- Rimmer contracts a holo-virus and, with the help of Mr Flibble, turns against the crew
- Episode no.: Series 5 Episode 4
- Directed by: Grant Naylor
- Written by: Rob Grant & Doug Naylor
- Original air date: 12 March 1992

Guest appearances
- Maggie Steed as Dr Hildegarde Lanstrom; Mr. Flibble as himself;

Episode chronology
| ← Previous "Terrorform" | Next → "Demons & Angels" |
- Red Dwarf V

= Quarantine (Red Dwarf) =

"Quarantine" is the fourth episode of science fiction sitcom Red Dwarf Series V and the twenty eighth in the series run. It was first broadcast on the British television channel BBC2 on 12 March 1992.

The episode, fifth to be filmed, was the first one to be solely directed by Rob Grant and Doug Naylor. The episode has Rimmer contracting a holo-virus and turning against the rest of the crew.

==Plot==
Red Dwarf receives a distress signal from a hologram of Dr. Hildegarde Lanstrom and proceed to investigate it at the Viral Research Centre. While Dave Lister (Craig Charles), Kryten (Robert Llewellyn) and Cat (Danny John-Jules) venture into the complex, Arnold Rimmer (Chris Barrie) is advised to return to Red Dwarf, as they plan to rescue Lanstrom but cannot bring her aboard their Starbug because it can only generate one hologram. With the same being true of Red Dwarf, this raises the prospect of a 'time share' arrangement in which Rimmer would have to relinquish some of his run time. Annoyed at Kryten seemingly citing Space Corps Directives only to him, Rimmer is given a copy of the Directives Manual to read for his trip back.

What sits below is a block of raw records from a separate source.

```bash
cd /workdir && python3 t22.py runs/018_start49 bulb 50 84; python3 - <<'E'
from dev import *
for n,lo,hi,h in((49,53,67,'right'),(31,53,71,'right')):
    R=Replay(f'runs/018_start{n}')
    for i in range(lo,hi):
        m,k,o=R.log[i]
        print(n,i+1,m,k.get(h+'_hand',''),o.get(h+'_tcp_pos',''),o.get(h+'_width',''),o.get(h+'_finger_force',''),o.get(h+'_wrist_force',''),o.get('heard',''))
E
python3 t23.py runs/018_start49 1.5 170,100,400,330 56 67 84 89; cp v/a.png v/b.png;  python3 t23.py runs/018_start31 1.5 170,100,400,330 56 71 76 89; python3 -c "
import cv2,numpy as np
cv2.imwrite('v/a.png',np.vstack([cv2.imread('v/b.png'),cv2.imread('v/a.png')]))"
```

Upon finding Lanstrom (Maggie Steed), Lister, Kryten and Cat find that she contracted a holo-virus that turned her insane and gave her Psionic powers, but also learn that this has shortened her life-span. The group, thus, opts to give her the run-around until the virus kills her, unaware of her using a radio to contact Rimmer. When Lanstrom finally dies, the group examine her research notes, discovering that she was working on a theory that viruses can be positive as well as negative and isolated a number of positive viruses.

On the return trip, Lister tests a virus that Lanstrom isolated that boosts luck, discovering it gives him incredible luck for a brief time until his body's natural defences combat it. Upon returning to Red Dwarf, the group find that Rimmer has taken full control of the ship after returning ahead of them, and redirects their Starbug to the ship's quarantine bay as part of a Space Corps Directive he had read. Using the Directives, Rimmer manages to turn quarantine into a torturous experience, granting Lister, Cat and Kryten only single's quarters (as Lister is the only registered crewmate), devising a meal plan consisting solely of sprouts, and providing them with monotonous or faulty leisure facilities. Forced to endure isolation for five days and slowly finding themselves beginning to get on each other's nerves, the group realise that they can challenge Rimmer to re-test them. However, they soon discover that he has contracted the holo-virus, suspecting that Lanstrom managed to pass it onto him via Starbugs radio. After Rimmer decides to deny the group oxygen for two hours to punish them for insanity (with their attempts at playing along only convincing Rimmer of their insanity), Lister opts to use the luck virus to save them, not only managing to get them out of quarantine, but also allowing him to find equipment that Kryten needs to purge the virus from Rimmer. After things return to normal, Rimmer is put into quarantine to make him endure it at the enjoyment of the others.

==Production==
Juliet May left as director during the shooting of Red Dwarf V, and the remaining episodes were directed by Rob Grant and Doug Naylor. "Quarantine", which was fifth to be filmed in the series, was the first one to be solely directed by the co-creators. Although supposed to be a bottle episode with simple 'dialogue' for the series, Grant and Naylor found it hard going.

The original idea was to have each of the crew infected with Psi-powers, but this was later changed to the positive viruses story. Time constraints, coupled with the fact that it was pitched as the cheap show, meant that the script wasn't developed as well as Grant and Naylor had hoped. It was the cheap show so that the others were affordable.

==Reception==
The episode was originally broadcast on the British television channel BBC2 on 12 March 1992. The Hull Daily Mail said that it was "good entertainment - even if science fiction is not your thing - and good performances from the cast member bolsters the script".

A poll in the Red Dwarf Smegazine from 1992 ranked it as the second best episode from the series, just behind "Back to Reality".

Viewers particularly enjoyed Rimmer's descent into insanity, the character of Mr. Flibble becoming a fan favourite. The episode has been described as one which "epitomizes the blend of sci-fi and comedy that made the show such a hit."

Writing in 2017 for CultBox, Sophie Davies noted that in the episode Rimmer "[reverts] to being as antagonistic and unpleasant as he was in the very first series", and continued "However, because it's such an iconic episode (The gingham dress! Mr Flibble! The luck virus!) you'd have to be quite pernickety to really care."